Opinion & Analysis

Policy Insight | What can the ECB achieve in a lockdown recession?

The honest answer is, very little.

The economy of the euro area might well chalk up another quarter of negative growth in Q1 2021 as governments are prolonging social distancing measures due to the continuing winter wave and the slow pace of vaccination.

While the euro area economy remains weak, the US economy is poised to accelerate. A number of short-term indicators point to double-digit growth in the near term and stronger medium-term growth as lockdowns are lifted and US consumers start spending their accumulated savings, supported by further transfers from the $1.9 trillion package instigated by President Biden.

In this context, it is not surprising that US long-term rates have increased, already returning to their pre-Covid level.  Given the global nature of capital markets, rates in the euro area have also increased.  The benchmark German bond yield has risen by 20 basis points – hardly a major move, even though the ECB has felt it necessary to declare its willingness to increase the pace of its bond buying to support the economy.

But what could the ECB hope to achieve? It should not react to a recession in the usual way because this one is different, certainly very different from the last one.

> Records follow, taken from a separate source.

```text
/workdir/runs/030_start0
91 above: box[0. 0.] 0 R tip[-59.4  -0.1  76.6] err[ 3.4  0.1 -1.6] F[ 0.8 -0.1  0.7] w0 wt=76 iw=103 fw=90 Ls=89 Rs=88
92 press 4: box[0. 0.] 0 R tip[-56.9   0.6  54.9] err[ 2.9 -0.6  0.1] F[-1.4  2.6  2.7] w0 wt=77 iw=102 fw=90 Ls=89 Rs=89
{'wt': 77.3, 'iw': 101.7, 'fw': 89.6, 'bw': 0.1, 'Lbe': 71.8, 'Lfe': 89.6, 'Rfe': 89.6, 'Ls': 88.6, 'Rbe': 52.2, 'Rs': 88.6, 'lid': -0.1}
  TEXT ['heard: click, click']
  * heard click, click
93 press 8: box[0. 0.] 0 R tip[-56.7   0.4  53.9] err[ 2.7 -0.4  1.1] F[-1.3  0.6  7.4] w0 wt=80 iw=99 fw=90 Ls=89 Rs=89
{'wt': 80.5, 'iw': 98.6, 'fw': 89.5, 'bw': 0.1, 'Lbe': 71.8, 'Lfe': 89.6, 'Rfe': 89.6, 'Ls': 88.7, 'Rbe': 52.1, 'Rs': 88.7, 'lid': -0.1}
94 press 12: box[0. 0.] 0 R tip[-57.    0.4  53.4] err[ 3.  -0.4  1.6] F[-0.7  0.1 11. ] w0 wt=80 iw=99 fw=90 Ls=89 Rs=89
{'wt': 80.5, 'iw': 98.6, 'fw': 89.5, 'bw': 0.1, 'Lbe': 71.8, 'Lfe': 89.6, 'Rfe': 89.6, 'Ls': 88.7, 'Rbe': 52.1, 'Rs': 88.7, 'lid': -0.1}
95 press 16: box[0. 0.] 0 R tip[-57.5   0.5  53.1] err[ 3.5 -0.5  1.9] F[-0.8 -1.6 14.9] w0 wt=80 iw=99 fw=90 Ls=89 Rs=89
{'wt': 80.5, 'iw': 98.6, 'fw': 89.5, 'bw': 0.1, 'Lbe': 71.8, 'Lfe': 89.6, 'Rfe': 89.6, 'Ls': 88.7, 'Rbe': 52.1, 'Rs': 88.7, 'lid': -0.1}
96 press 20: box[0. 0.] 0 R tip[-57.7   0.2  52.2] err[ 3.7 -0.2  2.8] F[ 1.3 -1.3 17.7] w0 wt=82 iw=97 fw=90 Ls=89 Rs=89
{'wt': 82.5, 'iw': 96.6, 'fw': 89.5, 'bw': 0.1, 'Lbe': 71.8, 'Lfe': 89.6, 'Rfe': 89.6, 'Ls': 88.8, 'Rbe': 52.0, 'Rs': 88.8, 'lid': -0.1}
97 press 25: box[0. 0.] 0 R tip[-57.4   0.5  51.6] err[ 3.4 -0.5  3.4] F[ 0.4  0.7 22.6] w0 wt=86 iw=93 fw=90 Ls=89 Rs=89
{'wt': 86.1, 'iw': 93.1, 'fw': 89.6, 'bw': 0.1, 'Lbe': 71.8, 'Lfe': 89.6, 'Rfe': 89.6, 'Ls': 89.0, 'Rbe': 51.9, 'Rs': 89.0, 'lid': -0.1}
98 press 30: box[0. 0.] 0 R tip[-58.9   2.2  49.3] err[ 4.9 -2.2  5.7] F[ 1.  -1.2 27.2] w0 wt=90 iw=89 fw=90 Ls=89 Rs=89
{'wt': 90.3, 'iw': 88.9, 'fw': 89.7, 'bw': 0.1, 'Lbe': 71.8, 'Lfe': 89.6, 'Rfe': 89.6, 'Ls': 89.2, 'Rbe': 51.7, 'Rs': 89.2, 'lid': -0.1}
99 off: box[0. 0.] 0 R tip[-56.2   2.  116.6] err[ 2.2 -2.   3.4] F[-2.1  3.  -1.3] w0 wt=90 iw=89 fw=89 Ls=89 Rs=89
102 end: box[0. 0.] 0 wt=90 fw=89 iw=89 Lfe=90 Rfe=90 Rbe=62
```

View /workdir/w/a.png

There is broad agreement that lockdowns should be considered as a mixture of sectoral supply and demand shocks that directly affect travel, tourism and other contact-intensive services such as restaurants. These shocks are then transmitted via input-output linkages across sectors, which propagate these sectoral shocks (both demand and supply) to the entire economy.

A key consequence of the sectoral and externally imposed nature of these shocks is that attempts to stimulate aggregate demand have little impact on the overall economy as long as the sectoral restrictions of the lockdowns persist.

As an example, Farhi and Baqaee (2020) study supply and demand shocks in a general disaggregated model with multiple sectors. They conclude that “aggregate demand stimulus is only about a third as effective as in a typical recession”. This finding applies to monetary policy, in particular because monetary policy can only attempt to stimulate aggregate demand. In contrast to fiscal policy, it cannot be targeted at those sectors in which demand or supply are affected by the lockdown.

Lowering interest rates via monetary policy instruments is usually thought to induce households to bring consumption forward, to consume more today and less tomorrow. However, this mechanism works less well when households today cannot afford their normal consumption basket.

A concrete example can illustrate this proposition. Consider a person who wants to buy new sports equipment to be used on a vacation abroad. Normally, a low interest rate would make it more likely that the entire consumption basket (e.g. vacation and sports equipment) is bought today. But if foreign travel is impossible today due to the pandemic, the sports equipment will not be bought. No amount of interest rate reductions will lead to higher sales.

The evidence for the differences across sectors is already clear at the level of large aggregates, such as services and manufacturing. Figure 1 below shows the confidence indicator for these two macro sectors. In 2020 manufacturing confidence fell much more and was quicker to rebound than services. At present, in early 2021, manufacturing confidence is at a high level and industrial output is indeed expanding. However, confidence in services is much lower and declining again under the impact of the lockdowns imposed in late 2020. The difference between the two has reached an unprecedented level.

Figure 1. Eurozone Purchasing Managers Index (PMI) – 2018-21

Another piece of evidence for the reduced effectiveness of monetary policy is the fact that since the start of the crisis households have chosen to save a large part of their income. Figure 2 shows that household savings rates have more than doubled – not driven by interest rates, but by the fact that many services cannot be bought today. The aggregate data on household savings of course hide big differences in incomes across occupations. But these sectoral issues can only be addressed by fiscal, not monetary policy.

Figure 2. Household savings rates in the four largest euro area countries

The impact of lockdowns on spending is compounded by uncertainty about the course of the disease, with no end in sight as long as vaccination remains woefully behind schedule in the EU. This uncertainty also holds back investment in sectors such as hospitality if it is not clear when these sectors can reopen.

The conclusion is simple: monetary policy becomes ineffective in a recession that is caused by government-imposed lockdown. The minor reductions in interest rates that the ECB might hope to engineer by tweaking the asset purchases under the pandemic emergency purchase programme (PEPP) cannot have a significant impact on the sectors that are locked down. The rest of the economy is expanding anyway.

Finally, one should keep in mind that temporary variations in the pace of asset purchases within the given overall volume of the PEPP can at most have a second-order effect on interest rates.

Tweaking the path of bond purchases is thus unlikely to have a meaningful impact on the ultimate goal of the ECB, namely price stability. The ECB should keep its powder dry for the ‘day after’. Once the lockdowns have ended for good, monetary policy can once again become effective.

This Commentary draws on: A. Capolongo and D. Gros, (2020) “This Time is Different: The PEPP Might Not Work in a Sectoral Recession”, contribution to the Preparation of the European Parliament, Monetary Dialogue, and D. Gros and F. Shamsfakhr (2021) “Adjusting Support in a K-Shaped Recovery”.